Namun perjalanan perempuan-perempuan Bougenville ternyata baru dimulai.

Perubahan besar berikutnya datang ketika Kelompok Wanita Tani Bougenville bertemu dengan Pertamina EP Limau Field yang merupakan bagian dari PT Pertamina Hulu Rokan (PHR) Zona 4.

Bagi perusahaan energi tersebut, keberhasilan operasi migas bukan hanya soal produksi minyak dan gas.

Keberadaan perusahaan juga harus memberi dampak nyata bagi masyarakat sekitar.

Melalui program Pertanian Sehat Ramah Lingkungan dan Berkelanjutan atau Niat Mila, Pertamina memberikan pendampingan kepada kelompok perempuan di Patih Galung itu.

Pendampingan tersebut membuka jalan baru bagi KWT Bougenville.

Mereka mendapat pelatihan pertanian organik, bantuan sarana pertanian, hingga pembinaan pengembangan usaha.

Bagi sebagian anggota kelompok, pengalaman itu menjadi sesuatu yang benar-benar baru.

Mereka mulai belajar membuat pupuk organik.
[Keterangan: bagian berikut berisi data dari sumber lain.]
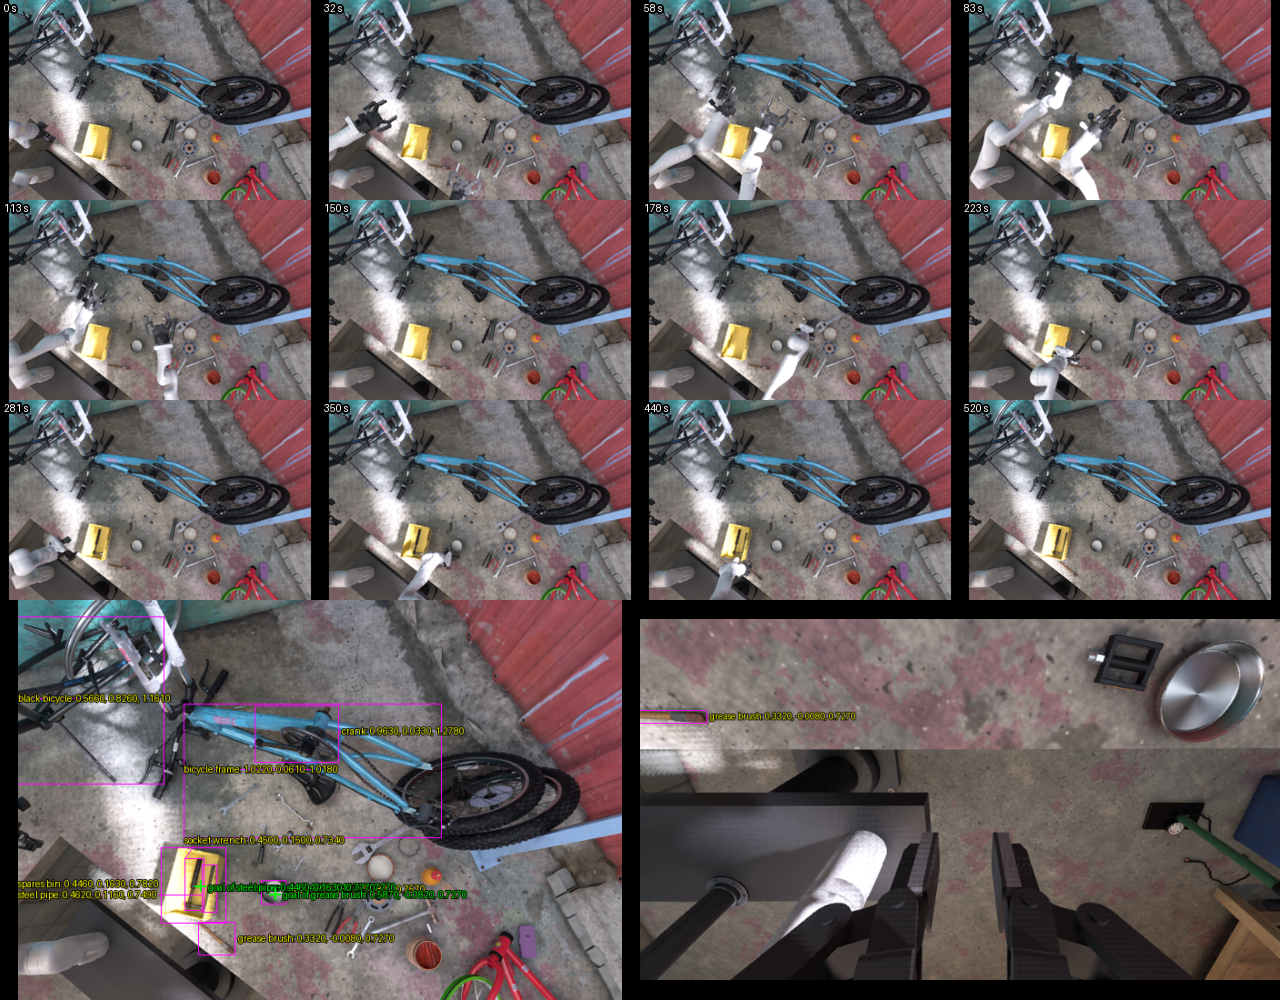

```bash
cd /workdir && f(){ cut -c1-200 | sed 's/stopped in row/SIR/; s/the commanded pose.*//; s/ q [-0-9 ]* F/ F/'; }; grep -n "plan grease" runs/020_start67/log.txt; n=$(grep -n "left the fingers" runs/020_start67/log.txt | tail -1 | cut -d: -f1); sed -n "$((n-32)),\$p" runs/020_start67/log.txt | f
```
Belajar mengelola tanaman secara sehat. Belajar memahami kualitas hasil panen.

Perempuan-perempuan yang sebelumnya tidak pernah membayangkan diri mereka sebagai petani kini mulai berbicara tentang kompos, nutrisi tanah, hingga pemasaran hasil pertanian.

Perubahan itu terjadi perlahan, tetapi nyata.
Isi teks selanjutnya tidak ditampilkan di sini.